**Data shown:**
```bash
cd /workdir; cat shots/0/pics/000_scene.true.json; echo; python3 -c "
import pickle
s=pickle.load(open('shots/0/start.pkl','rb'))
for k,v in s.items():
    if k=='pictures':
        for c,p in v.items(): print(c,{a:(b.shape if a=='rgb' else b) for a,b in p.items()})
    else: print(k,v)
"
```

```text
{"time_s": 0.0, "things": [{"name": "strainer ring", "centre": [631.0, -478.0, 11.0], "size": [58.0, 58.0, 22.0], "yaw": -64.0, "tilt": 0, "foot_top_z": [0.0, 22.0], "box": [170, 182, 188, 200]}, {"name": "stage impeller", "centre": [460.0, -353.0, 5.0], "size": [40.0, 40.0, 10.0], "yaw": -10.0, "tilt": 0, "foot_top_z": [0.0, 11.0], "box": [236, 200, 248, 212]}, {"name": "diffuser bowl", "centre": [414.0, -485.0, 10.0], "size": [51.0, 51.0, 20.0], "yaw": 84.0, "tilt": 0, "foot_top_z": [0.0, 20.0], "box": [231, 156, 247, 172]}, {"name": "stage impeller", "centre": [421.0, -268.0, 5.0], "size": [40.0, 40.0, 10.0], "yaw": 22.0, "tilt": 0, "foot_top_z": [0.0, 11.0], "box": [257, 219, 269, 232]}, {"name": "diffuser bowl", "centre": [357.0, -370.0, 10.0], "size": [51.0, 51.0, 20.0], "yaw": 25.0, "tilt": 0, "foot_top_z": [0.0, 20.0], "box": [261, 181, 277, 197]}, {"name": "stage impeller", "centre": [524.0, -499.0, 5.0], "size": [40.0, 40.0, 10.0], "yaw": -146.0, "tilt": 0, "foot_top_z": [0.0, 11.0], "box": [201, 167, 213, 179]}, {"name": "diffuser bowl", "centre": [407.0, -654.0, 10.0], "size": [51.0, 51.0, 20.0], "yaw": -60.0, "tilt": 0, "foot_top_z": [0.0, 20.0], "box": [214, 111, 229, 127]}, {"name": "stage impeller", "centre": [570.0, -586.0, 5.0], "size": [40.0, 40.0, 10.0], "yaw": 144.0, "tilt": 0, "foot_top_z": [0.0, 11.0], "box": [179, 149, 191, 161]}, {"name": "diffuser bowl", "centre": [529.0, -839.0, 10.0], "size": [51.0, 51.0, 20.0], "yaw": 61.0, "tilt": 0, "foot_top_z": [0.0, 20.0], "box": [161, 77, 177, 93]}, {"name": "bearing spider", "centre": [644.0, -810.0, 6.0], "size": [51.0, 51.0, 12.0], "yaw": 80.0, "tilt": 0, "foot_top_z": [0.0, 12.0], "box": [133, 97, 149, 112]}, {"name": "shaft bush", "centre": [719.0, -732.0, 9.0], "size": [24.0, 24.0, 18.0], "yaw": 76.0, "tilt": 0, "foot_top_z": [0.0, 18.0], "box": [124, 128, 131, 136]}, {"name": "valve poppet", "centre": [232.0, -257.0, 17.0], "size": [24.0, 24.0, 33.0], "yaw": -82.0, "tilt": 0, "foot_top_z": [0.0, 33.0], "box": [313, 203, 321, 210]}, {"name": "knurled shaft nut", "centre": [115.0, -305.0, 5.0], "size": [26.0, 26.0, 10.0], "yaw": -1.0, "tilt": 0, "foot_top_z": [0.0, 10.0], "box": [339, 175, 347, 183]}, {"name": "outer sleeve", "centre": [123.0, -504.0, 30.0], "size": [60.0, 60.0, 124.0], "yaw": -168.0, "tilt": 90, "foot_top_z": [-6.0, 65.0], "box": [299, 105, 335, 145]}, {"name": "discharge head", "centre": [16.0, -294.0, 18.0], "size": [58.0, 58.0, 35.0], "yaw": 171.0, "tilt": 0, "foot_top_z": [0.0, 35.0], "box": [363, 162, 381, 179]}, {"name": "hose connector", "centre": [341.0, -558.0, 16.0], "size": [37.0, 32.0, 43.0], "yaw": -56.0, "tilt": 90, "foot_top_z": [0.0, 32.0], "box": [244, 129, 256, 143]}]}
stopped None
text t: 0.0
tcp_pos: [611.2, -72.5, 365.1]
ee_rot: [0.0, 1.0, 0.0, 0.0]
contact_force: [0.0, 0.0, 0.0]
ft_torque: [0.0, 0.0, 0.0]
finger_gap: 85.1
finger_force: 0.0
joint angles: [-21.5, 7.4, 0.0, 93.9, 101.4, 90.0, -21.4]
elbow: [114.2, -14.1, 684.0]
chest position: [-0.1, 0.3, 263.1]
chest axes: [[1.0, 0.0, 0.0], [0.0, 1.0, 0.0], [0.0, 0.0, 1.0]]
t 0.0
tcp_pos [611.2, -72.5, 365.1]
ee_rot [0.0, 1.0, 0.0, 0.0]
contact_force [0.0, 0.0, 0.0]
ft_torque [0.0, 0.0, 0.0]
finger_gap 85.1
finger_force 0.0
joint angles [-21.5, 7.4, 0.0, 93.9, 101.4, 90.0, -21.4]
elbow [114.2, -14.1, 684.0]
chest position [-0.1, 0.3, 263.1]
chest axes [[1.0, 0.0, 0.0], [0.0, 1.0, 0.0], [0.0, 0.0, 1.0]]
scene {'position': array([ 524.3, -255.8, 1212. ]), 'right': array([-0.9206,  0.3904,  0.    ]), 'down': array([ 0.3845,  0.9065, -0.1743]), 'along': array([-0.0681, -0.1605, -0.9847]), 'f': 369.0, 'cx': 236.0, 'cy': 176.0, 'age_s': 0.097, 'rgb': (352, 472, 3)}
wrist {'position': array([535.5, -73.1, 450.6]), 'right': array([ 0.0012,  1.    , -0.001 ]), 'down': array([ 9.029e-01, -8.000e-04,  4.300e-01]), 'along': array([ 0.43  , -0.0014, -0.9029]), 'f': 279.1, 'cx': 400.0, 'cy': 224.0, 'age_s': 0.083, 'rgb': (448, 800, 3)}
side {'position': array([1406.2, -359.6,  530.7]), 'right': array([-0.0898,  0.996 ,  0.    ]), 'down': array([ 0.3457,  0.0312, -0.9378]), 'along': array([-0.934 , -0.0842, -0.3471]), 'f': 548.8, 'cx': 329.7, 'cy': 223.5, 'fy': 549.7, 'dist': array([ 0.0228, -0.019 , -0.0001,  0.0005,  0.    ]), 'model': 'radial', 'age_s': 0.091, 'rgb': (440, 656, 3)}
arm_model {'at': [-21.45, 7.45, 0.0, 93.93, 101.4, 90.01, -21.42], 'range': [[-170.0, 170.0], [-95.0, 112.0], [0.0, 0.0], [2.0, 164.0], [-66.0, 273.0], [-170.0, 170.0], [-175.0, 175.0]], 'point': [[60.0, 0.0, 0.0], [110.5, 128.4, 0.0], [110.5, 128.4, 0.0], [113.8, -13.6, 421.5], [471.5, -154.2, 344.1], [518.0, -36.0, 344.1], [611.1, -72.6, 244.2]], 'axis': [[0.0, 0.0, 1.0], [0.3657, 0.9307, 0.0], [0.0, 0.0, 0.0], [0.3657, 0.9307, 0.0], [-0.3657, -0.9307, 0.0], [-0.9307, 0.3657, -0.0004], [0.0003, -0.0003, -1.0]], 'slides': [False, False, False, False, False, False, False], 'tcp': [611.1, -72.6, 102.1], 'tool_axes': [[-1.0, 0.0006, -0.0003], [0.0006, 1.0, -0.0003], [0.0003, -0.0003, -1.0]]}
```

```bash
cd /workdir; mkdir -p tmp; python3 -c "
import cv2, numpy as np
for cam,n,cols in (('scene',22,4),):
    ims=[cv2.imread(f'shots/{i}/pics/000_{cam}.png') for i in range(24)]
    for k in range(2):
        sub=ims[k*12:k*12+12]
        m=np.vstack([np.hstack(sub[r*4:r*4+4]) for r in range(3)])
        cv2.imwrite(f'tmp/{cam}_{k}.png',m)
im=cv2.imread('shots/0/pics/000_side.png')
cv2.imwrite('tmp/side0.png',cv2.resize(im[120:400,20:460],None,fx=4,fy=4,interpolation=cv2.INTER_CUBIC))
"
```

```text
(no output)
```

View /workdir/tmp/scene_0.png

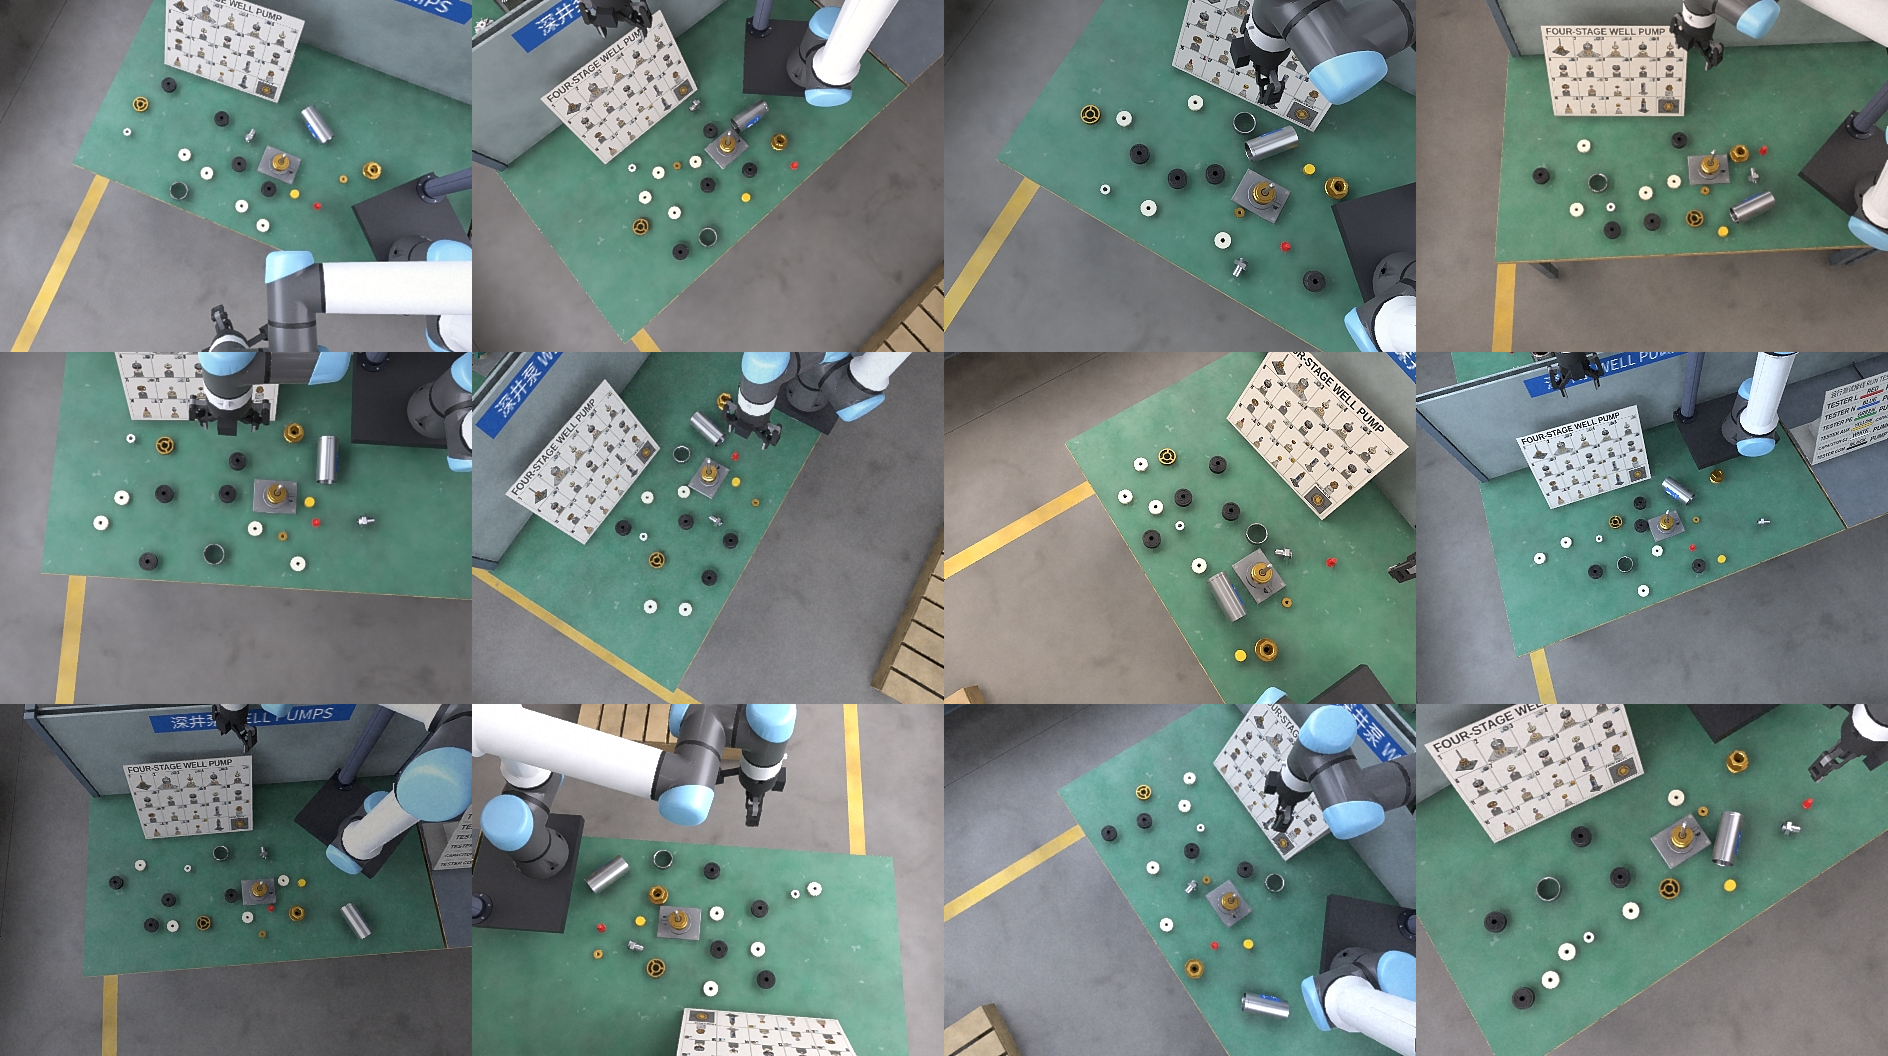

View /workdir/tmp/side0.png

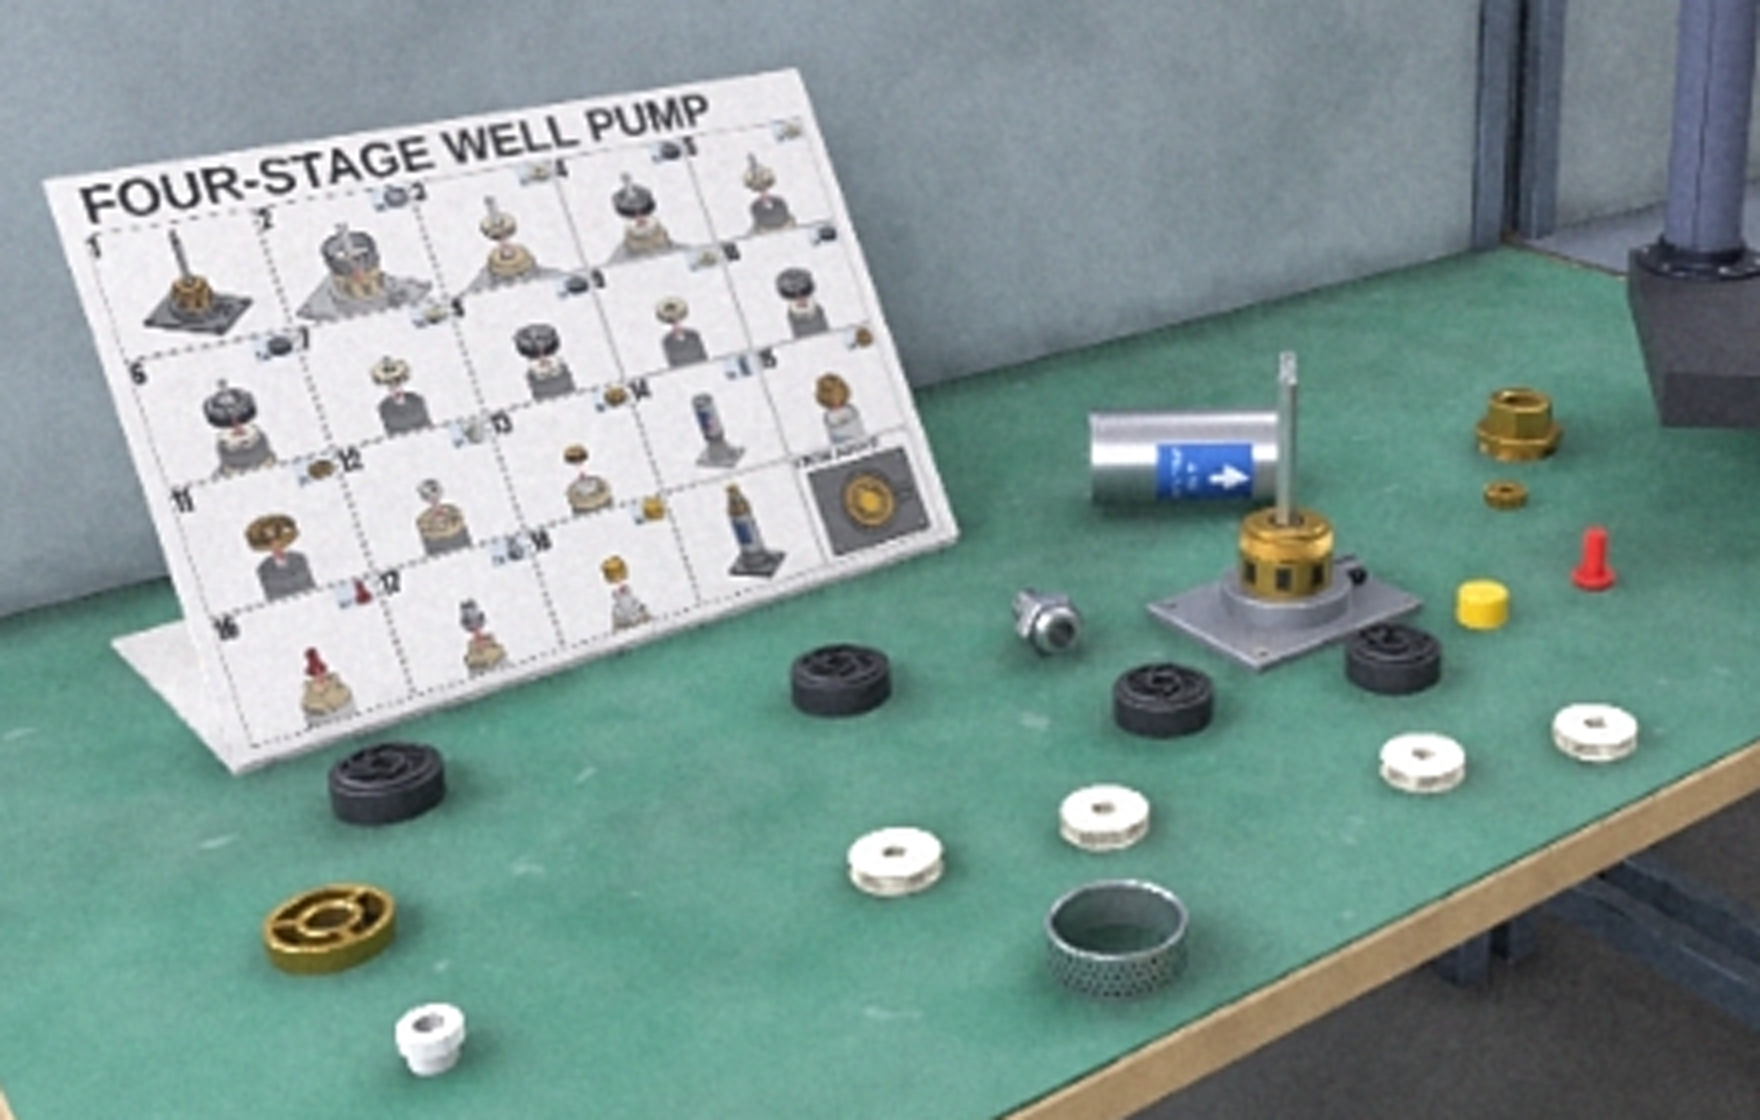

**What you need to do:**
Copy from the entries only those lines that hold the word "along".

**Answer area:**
scene {'position': array([ 524.3, -255.8, 1212. ]), 'right': array([-0.9206,  0.3904,  0.    ]), 'down': array([ 0.3845,  0.9065, -0.1743]), 'along': array([-0.0681, -0.1605, -0.9847]), 'f': 369.0, 'cx': 236.0, 'cy': 176.0, 'age_s': 0.097, 'rgb': (352, 472, 3)}
wrist {'position': array([535.5, -73.1, 450.6]), 'right': array([ 0.0012,  1.    , -0.001 ]), 'down': array([ 9.029e-01, -8.000e-04,  4.300e-01]), 'along': array([ 0.43  , -0.0014, -0.9029]), 'f': 279.1, 'cx': 400.0, 'cy': 224.0, 'age_s': 0.083, 'rgb': (448, 800, 3)}
side {'position': array([1406.2, -359.6,  530.7]), 'right': array([-0.0898,  0.996 ,  0.    ]), 'down': array([ 0.3457,  0.0312, -0.9378]), 'along': array([-0.934 , -0.0842, -0.3471]), 'f': 548.8, 'cx': 329.7, 'cy': 223.5, 'fy': 549.7, 'dist': array([ 0.0228, -0.019 , -0.0001,  0.0005,  0.    ]), 'model': 'radial', 'age_s': 0.091, 'rgb': (440, 656, 3)}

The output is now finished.